Напоминая таким образом о своих ласках, Ака уговаривал меня перейти опять к себе, ссылаясь на Абазата, что у него нечего делать, и что он потому продаст кому-нибудь. Абазат, замечая это, в свою очередь говорил мне, что и у него не хуже Аки, что Ака не джигит, что он достанет себе лошадь и будет чаще в набегах, и что тогда будет у меня все платье. «Я знаю, Сударь, — говорил он, — почему ты тоскуешь: не одет? Вот, потерпи: я достану платье, и мы заживем!»
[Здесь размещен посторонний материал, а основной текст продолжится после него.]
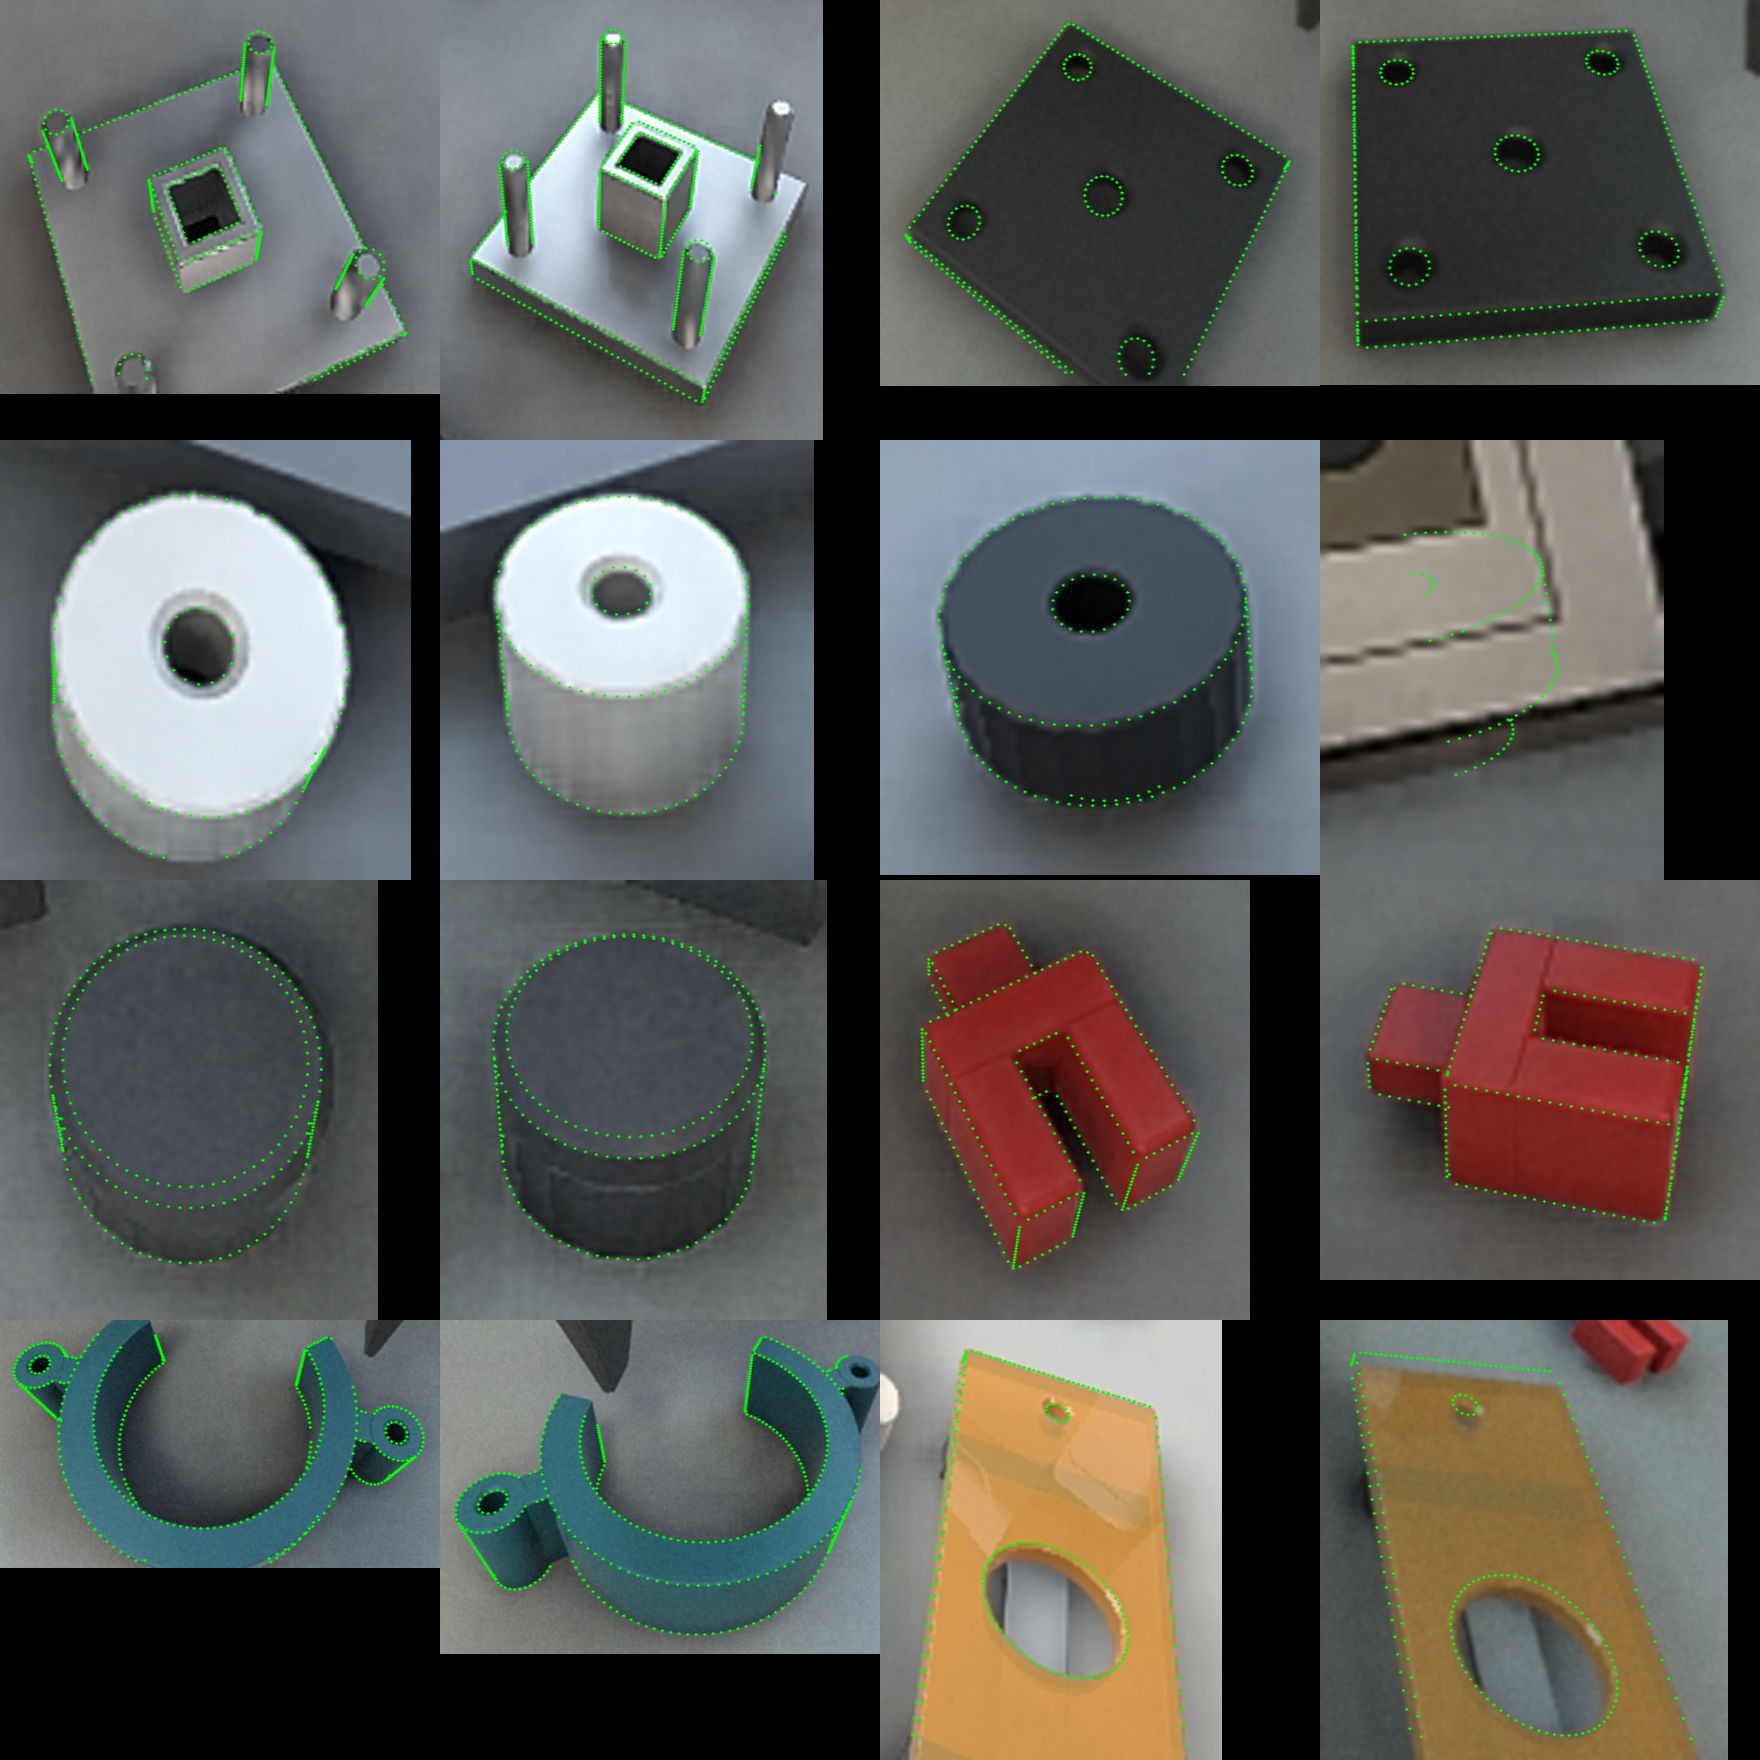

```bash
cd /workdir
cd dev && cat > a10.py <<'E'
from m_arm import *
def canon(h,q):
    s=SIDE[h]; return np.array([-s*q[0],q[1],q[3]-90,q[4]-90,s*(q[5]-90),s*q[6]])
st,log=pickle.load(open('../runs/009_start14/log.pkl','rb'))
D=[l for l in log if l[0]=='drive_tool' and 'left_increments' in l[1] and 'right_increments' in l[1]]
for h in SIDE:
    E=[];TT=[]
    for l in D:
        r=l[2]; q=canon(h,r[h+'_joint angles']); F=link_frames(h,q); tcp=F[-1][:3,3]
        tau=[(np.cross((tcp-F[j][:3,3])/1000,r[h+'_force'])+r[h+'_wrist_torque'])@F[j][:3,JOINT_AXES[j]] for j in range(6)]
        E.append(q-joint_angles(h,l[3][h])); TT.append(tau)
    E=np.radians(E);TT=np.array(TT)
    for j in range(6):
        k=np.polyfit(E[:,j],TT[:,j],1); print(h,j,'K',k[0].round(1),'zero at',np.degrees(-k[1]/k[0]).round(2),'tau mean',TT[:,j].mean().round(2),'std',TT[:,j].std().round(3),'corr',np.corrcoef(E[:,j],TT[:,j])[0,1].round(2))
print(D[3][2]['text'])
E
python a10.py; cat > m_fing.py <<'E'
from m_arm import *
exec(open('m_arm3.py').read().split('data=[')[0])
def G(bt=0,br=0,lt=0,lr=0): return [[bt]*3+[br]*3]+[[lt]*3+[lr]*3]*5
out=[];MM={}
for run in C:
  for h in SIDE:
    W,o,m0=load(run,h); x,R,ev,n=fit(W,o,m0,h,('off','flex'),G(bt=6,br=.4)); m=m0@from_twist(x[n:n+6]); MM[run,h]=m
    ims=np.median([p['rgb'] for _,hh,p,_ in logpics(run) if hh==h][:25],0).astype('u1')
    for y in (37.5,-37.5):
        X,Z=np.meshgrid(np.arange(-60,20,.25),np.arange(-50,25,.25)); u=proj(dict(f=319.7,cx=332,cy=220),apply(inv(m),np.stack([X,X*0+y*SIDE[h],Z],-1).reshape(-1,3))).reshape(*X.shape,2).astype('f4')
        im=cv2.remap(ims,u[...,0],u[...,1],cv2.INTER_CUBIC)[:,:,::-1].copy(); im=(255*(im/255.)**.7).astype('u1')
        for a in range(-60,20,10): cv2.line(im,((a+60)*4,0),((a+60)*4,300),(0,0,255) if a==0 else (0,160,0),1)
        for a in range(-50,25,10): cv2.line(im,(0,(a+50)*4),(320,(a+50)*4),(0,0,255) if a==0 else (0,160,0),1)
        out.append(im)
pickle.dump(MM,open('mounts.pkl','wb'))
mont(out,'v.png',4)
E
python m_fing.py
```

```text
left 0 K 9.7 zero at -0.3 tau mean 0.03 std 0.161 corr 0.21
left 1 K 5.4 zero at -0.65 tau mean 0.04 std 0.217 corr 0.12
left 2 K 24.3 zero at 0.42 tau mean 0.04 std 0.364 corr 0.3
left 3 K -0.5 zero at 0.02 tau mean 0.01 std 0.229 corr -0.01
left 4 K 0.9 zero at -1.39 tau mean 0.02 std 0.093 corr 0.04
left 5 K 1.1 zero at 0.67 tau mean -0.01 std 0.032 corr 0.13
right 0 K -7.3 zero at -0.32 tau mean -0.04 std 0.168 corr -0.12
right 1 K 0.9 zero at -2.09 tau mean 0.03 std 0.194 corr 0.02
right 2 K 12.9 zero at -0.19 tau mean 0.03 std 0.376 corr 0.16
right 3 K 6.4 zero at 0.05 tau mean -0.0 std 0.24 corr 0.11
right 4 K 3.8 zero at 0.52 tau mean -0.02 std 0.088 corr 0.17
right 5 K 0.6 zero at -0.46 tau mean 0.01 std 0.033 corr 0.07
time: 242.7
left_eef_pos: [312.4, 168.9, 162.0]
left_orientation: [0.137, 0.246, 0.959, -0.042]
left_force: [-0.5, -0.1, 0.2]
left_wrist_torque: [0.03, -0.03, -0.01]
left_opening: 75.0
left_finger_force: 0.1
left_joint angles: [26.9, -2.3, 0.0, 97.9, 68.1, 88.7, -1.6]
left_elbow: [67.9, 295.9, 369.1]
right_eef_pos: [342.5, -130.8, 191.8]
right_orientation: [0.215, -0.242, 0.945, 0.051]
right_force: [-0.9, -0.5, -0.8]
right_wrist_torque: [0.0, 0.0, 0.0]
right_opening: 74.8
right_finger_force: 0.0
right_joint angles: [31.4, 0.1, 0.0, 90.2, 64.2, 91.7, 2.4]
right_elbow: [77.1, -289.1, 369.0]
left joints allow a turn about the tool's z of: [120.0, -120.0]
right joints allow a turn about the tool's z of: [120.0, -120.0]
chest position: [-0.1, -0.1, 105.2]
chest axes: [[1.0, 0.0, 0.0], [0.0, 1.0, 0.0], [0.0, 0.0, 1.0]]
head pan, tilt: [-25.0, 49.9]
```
Много за меня доставалось Цаце, когда она напоминала ему, чтобы продал меня, что у них работы почти нет. Он же, надеясь на свое удальство, хотел сделать меня домоседом. Не раз шутя говорил он мне, когда уходил куда надолго, как например на недельный караул: «Ну, Сударь, если ты захочешь уйти, то не уходи так, а голову долой моей жене. Вот, топор в твоих руках. При таков шутке боязливо морщилась моя хозяйка и, в самом деле, никогда не оставалась со мной одна на ночь, а всегда призывала кого-нибудь.
На все просьбы родных и знакомых моих хозяев, отпустить меня к ним на работу, Абазат отказывал всем, кроме своего тестя, просьбе которого он уступал нехотя и потому только, что тот отдал за него лошадь. Этот старик, Високай, надеясь за долг взять меня, уговаривал меня перейти к себе, обещая отдать за меня свою дочь Хорху; но с намерением, как объяснил мне Абазат, из барышей перепродать в горы, где пленные ценятся втрое дороже чем в пригорных местах, где более возможности к побегу. Я не отказывался, а ссылался на Абазата, как он хочет; между тем сам упрашивал не продавать; Абазат обещал. Раз, выпросив меня себе, он отдал своему племяннику, без ведома Абазата; мне отказаться было нельзя и я должен был работать день новому хозяину. Тут не мог я смотреть без жалости на пленного, взятого под Кизляром. Он зависел от пятерых бывших в набеге, и потому работал каждому из них по-недельно, следовательно не имел отдыху. Оборванный, всегда в кандалах, он должен был трудиться, не смея отдохнуть без позволения своего хозяина; а это был один из пятерых злодеев. Но, несмотря ни на свою наготу, ни на старость, ни на кровь, текущую из под гаек, разогретых солнцем, Петр не унывал, или, лучше сказать, окаменел, и зло ругался на свою судьбу. Это был в то время человек, потерявший всякую надежду.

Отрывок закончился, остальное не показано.